India's first indigenous vaccine against COVID-19, Covaxin, showed enhanced immune response without any serious side effects in the participants enrolled for the phase 1 trials, according to the results published in The Lancet Infectious Disease journal.
Developed by Bharat Biotech in collaboration with the Indian Council of Medical Research (ICMR) and the National Institute of Virology (NIV), Pune, the vaccine has been granted emergency use authorisation in clinical trial mode' by the Indian government.
Bharat Biotech is the first Indian vaccine maker to publish peer-reviewed data for Phase-1 trials. Serum Institute of India, which is producing Oxford/Astrazeneca vaccine, has not yet published any data from its India trials for Covishield. Another indegenous vaccine maker Zydus Cadila, which is making a three-dose ZyCov-D shot (Currently in Phase-3 trials), is yet to publish the peer-reviewed data.

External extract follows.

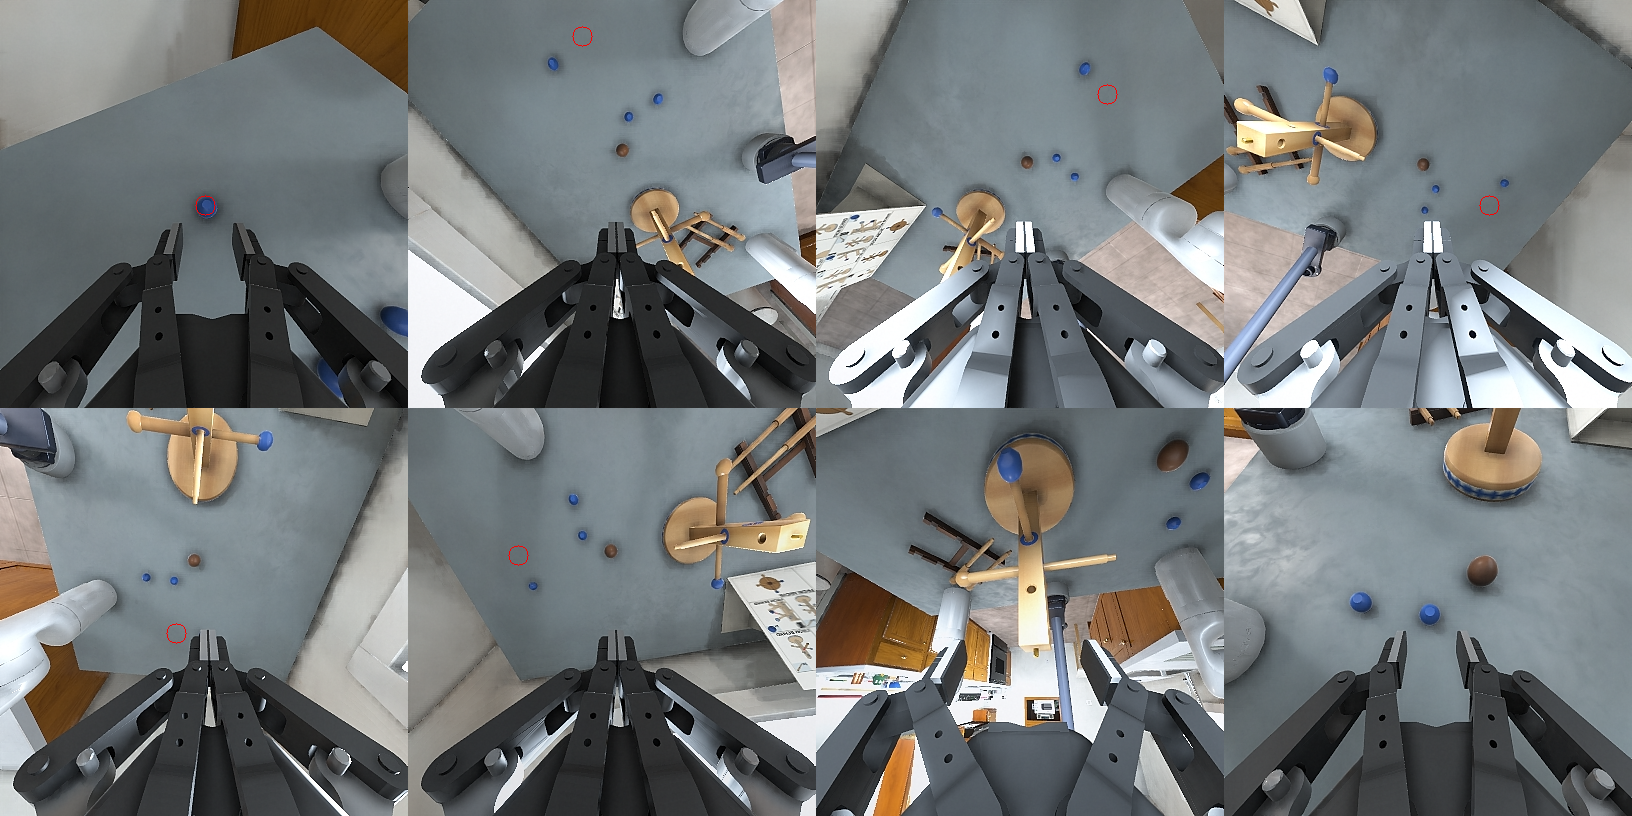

Covaxin, which is now undergoing phase-3 trials, had raised concerns among experts over its emergency approval earlier this month by India's drug regulator.
The vaccine, codenamed BBV152, was well tolerated in all dose groups with no vaccine-related serious adverse events, noted the authors of the study funded by Bharat Biotech.
The same results were earlier published in the preprint server medRxiv in December.
However, there has been no new data released in the public domain which could demonstrate further safety and efficacy of the preventive.
The authors said that all adverse events were mild and moderate, and were more frequent after the first dose, adding that one adverse event was reported but was unrelated to the vaccine.
The randomised phase 1 trial to assess the safety and immunogenicity of BBV152 was carried at 11 hospitals across India.
Adults aged 18-55 years who were deemed healthy by the investigator were eligible.
Between July 13 and 30, last year, 827 participants were screened, of whom 375 were enrolled.
Among the enrolled participants, 100 each were randomly assigned to the three vaccine groups, and 75 were randomly assigned to the control group.
Two intramuscular doses of vaccines were administered 14 days apart.
"BBV152 led to tolerable safety outcomes and enhanced immune responses. The vaccine was well tolerated in all dose groups with no vaccine-related serious adverse events," the authors of the study said.
The most common adverse event was pain at the injection site, followed by headache, fatigue, and fever.
Covaxin is an inactivated vaccine developed by chemically treating novel coronavirus samples to make them incapable of reproduction.
This process leaves the viral proteins, including the spike protein of the coronavirus which it uses to enter the human cells, intact.
Given as two doses, three weeks apart, the viral proteins in the vaccine activate the immune system and prepare people for future infections with the actual infectious virus.
According to Bharat Biotech, the therapeutic can be stored at room temperature for at least a week.